Isso explica porque os jovens, geralmente, são mais ousados ou irresponsáveis, afinal, carregam uma quantidade menor de experiências dolorosas.

Os idosos, por sua vez, carregam, geralmente, uma quantidade maior de experiências dolorosas e, por isso, são tidos como defensivos ou mais precavidos.

O ser humano se utiliza de mecanismos de reação ou defesa  em virtude do desejo de não repetir situações que estejam associadas a conteúdos desagradáveis de sua memória.

  • Exemplo: uma pessoa pode reagir com a seguinte frase diante da notícia da morte de alguém querido: “Não, isso não é verdade! Você está brincando, não é?”.

O ser humano utiliza os mecanismos de defesa em razão do apego.

  • Se tem apego a um desejo cria mecanismos de defesa para atrair a realização do seu desejo.
  • Se tem apego a um medo cria mecanismos de defesa para repelir a realização de determinadas situações.

Gandhi nos disse: a força não provém da capacidade física e sim de uma vontade indomável.

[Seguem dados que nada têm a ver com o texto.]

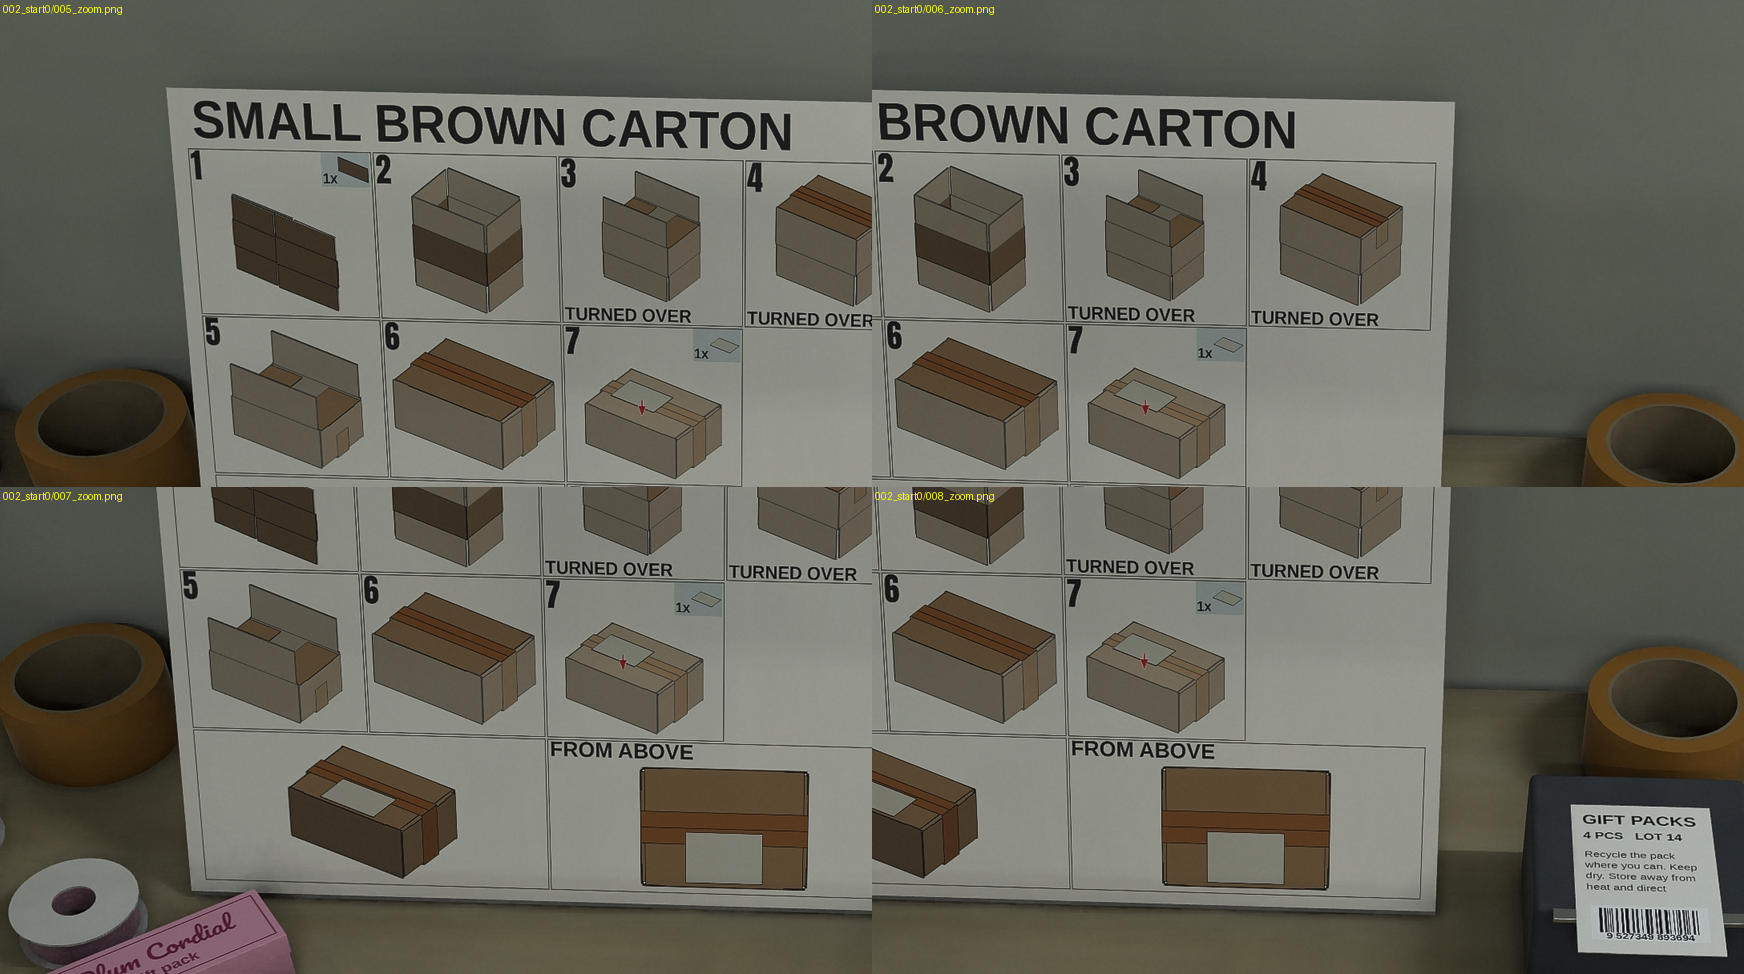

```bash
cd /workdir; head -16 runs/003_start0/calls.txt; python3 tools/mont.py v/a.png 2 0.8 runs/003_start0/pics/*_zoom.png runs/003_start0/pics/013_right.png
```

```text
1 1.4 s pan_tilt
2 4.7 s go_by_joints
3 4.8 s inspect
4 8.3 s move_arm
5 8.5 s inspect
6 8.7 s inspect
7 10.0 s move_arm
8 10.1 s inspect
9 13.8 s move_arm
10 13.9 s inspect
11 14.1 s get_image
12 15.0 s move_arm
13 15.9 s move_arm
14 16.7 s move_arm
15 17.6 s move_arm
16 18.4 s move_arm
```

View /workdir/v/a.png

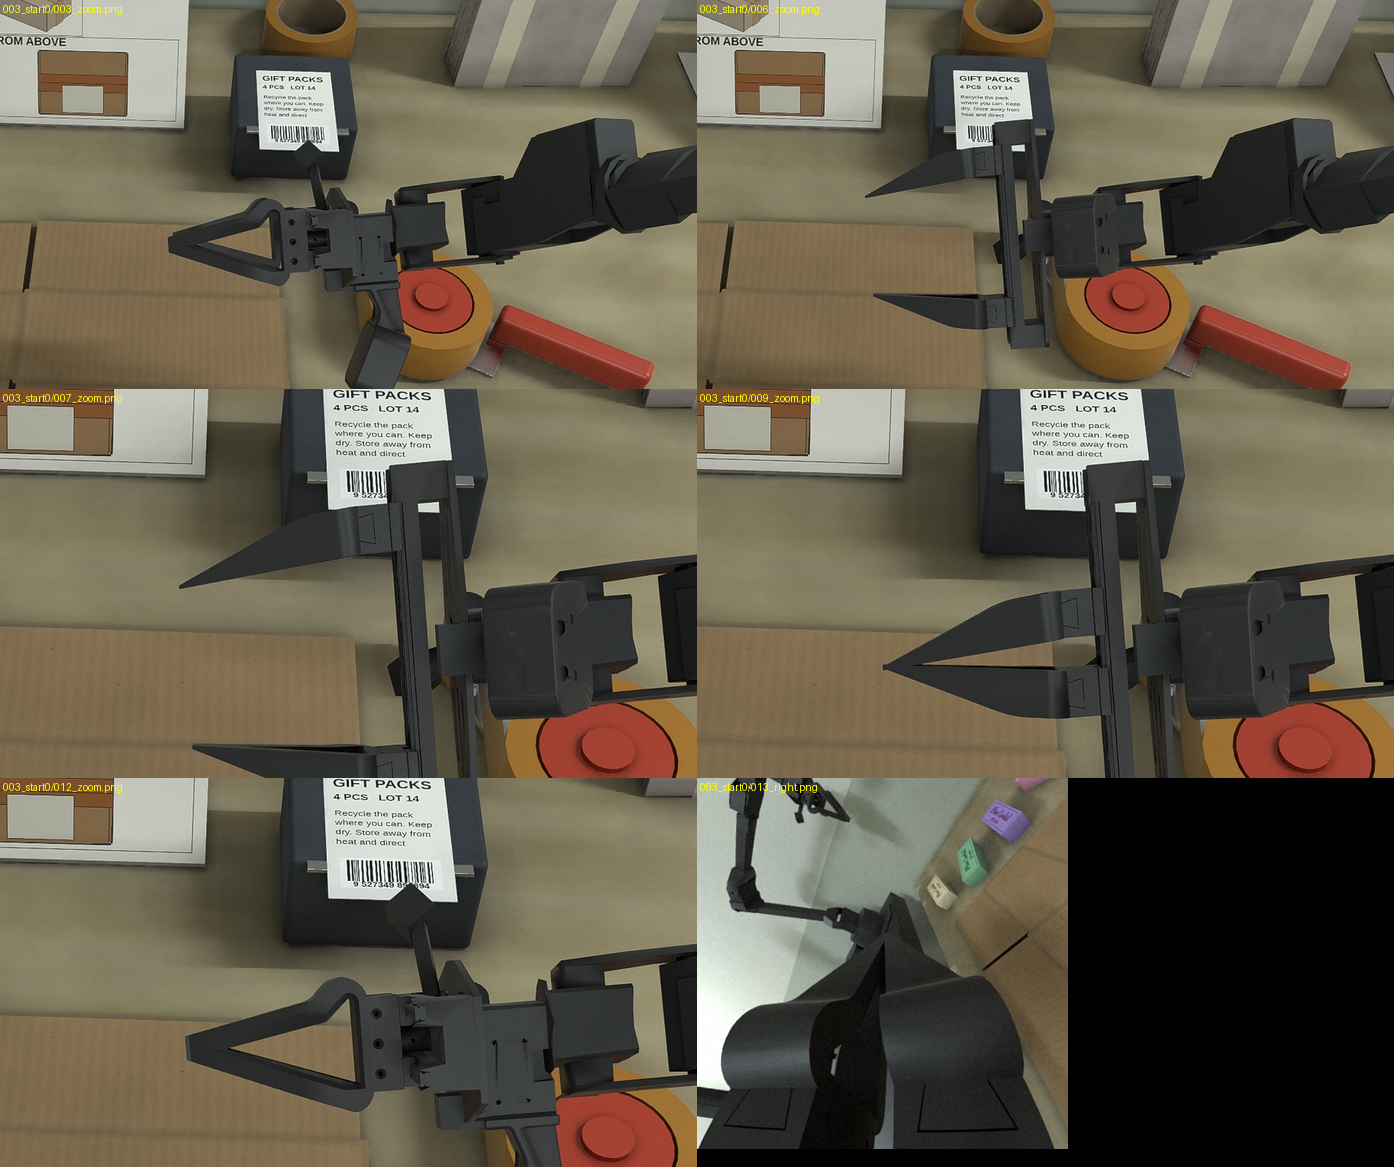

Assim a “vontade” pode nos fazer “fortes” para que não sejamos movidos na vida apenas pelos desejos, sejam eles de prazer ou de medo e a “consciência” é quem pode direcionar a vontade.

Por isso autoconheça-se para saber suas reais vontades e direcionar sua vida conscientemente.

“A felicidade não é a ausência de problemas, mas a capacidade de lidar com eles.” (Frank A. Clark)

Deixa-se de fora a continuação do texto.